Follower of Christ, fear not.  This faith is not just something we speculate about or look to in order to hold a theory about life and death and everything in between.  This faith looks like something.  From what have you been freed?  How are you being enabled to see in a whole new way?  How have you been lifted up when bowed down under a crushing weight?  How are you coming to hear in a whole new way?  How have you been enabled to leap and given a new song to sing?

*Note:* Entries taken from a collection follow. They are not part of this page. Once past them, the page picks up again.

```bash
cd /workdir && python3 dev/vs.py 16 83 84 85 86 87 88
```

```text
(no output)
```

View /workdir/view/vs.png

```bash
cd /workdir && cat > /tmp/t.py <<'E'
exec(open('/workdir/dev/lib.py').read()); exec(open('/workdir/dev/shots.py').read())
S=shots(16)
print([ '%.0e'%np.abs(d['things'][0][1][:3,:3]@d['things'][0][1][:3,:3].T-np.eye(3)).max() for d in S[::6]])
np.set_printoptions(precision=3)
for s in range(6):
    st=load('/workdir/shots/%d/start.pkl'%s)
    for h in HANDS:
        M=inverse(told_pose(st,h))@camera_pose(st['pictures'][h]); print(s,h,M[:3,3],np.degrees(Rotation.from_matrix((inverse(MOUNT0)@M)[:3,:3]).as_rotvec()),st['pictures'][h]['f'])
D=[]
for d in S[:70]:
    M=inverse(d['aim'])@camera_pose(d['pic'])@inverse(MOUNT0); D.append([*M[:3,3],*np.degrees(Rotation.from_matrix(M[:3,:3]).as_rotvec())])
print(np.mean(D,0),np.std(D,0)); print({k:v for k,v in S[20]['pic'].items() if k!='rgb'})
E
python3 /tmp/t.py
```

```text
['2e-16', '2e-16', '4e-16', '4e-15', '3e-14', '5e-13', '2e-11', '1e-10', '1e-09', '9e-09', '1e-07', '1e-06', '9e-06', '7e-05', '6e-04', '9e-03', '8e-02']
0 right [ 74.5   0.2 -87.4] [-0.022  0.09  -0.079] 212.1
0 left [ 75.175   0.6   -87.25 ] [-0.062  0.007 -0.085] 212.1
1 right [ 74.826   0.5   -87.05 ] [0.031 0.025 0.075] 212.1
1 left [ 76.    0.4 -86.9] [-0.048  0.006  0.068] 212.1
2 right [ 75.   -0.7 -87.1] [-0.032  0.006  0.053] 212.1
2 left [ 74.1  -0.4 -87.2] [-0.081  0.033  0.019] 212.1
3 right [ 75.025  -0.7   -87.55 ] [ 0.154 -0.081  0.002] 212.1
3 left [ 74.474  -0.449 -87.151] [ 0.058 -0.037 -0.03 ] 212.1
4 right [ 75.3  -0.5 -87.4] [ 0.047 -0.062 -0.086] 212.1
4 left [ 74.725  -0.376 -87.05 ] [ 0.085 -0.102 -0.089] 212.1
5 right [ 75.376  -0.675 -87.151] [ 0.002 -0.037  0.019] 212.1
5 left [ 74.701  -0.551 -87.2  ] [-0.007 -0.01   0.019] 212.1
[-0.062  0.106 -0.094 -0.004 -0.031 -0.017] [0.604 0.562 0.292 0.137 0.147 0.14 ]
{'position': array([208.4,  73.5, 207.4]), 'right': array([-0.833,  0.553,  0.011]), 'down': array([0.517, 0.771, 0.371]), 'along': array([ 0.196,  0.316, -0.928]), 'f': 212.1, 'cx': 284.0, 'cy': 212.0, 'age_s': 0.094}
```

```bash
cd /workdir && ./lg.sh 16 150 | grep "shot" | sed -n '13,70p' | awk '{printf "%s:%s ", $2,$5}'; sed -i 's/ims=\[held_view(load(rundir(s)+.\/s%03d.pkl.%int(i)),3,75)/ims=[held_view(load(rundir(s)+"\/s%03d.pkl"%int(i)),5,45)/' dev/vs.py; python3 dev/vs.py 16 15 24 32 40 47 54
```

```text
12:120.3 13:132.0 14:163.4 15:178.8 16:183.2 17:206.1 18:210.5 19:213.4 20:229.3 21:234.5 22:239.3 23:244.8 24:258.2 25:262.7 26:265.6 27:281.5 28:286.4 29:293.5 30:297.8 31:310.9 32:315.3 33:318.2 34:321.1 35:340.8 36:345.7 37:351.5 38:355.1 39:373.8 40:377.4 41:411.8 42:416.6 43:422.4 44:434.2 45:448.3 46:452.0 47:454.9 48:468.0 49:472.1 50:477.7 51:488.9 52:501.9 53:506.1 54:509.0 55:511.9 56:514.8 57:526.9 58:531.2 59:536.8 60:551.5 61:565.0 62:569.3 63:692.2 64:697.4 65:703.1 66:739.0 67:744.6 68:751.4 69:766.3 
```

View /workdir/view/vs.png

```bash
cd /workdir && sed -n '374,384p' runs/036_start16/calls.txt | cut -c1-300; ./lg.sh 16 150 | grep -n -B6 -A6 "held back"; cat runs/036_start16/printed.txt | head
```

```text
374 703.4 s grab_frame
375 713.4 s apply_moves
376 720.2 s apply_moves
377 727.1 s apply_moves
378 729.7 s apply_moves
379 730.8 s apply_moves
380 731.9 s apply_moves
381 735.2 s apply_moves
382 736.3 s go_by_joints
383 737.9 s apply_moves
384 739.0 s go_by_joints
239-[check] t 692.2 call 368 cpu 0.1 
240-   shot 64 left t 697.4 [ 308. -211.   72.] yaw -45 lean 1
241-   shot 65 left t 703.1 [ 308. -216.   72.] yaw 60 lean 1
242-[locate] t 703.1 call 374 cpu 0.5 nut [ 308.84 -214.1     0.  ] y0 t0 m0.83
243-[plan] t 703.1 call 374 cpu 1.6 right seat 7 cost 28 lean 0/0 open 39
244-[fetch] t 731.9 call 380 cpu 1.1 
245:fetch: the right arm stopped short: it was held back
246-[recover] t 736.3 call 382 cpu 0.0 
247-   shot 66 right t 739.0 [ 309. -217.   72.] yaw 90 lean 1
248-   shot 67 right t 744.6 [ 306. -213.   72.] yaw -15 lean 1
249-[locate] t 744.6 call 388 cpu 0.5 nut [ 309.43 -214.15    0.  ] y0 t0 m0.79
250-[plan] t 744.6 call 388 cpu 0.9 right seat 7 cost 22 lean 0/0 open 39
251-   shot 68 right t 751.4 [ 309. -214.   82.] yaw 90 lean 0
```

Even when doubts arise.  Even when things have not gone the way we wanted to or expected them to.  Promises appear before us like lush growth around a beaver dam surrounded by devastation, so that we can not only talk about joy this day but sing and shout it and live it out.  “Tell John what’s going on,” said Jesus.  May we never let questions or concerns about what’s going to happen or how it will happen blind us to what God is doing among us.  “The blind receive their sight, the lame walk, the lepers are cleansed, the deaf hear, the dead are raised, and the poor have good news brought to them.” 


Promises that will know completion one day; promises that we know in part now, no matter what is going on.  God is with us no matter what our circumstances.  Joy even in the middle of sorrow.  Christmas is not unmitigated joy for all.  Blue Christmas is real.  Joy is God with us in the middle of loss, in the midst of uncertainty, where we see good news being proclaimed and held onto. 


I think I’ll leave baby Jesus in my desk this year as a reminder of the joy to be found in “God with us.”  Someone has described “God with us” like this -   “See, he’s here! He’s been here all along. Right alongside, through the joys and the heartaches, through the struggles and the accomplishments.” Right there, maybe out of sight for a time, but close by. Within reach. Even in the desert. Even in a place of exile. Of uncertainty. Right there, all the time. Emmanuel.


God with us.  Our hope.  Our peace.  Our joy.  Thanks be to God for His indescribable gift.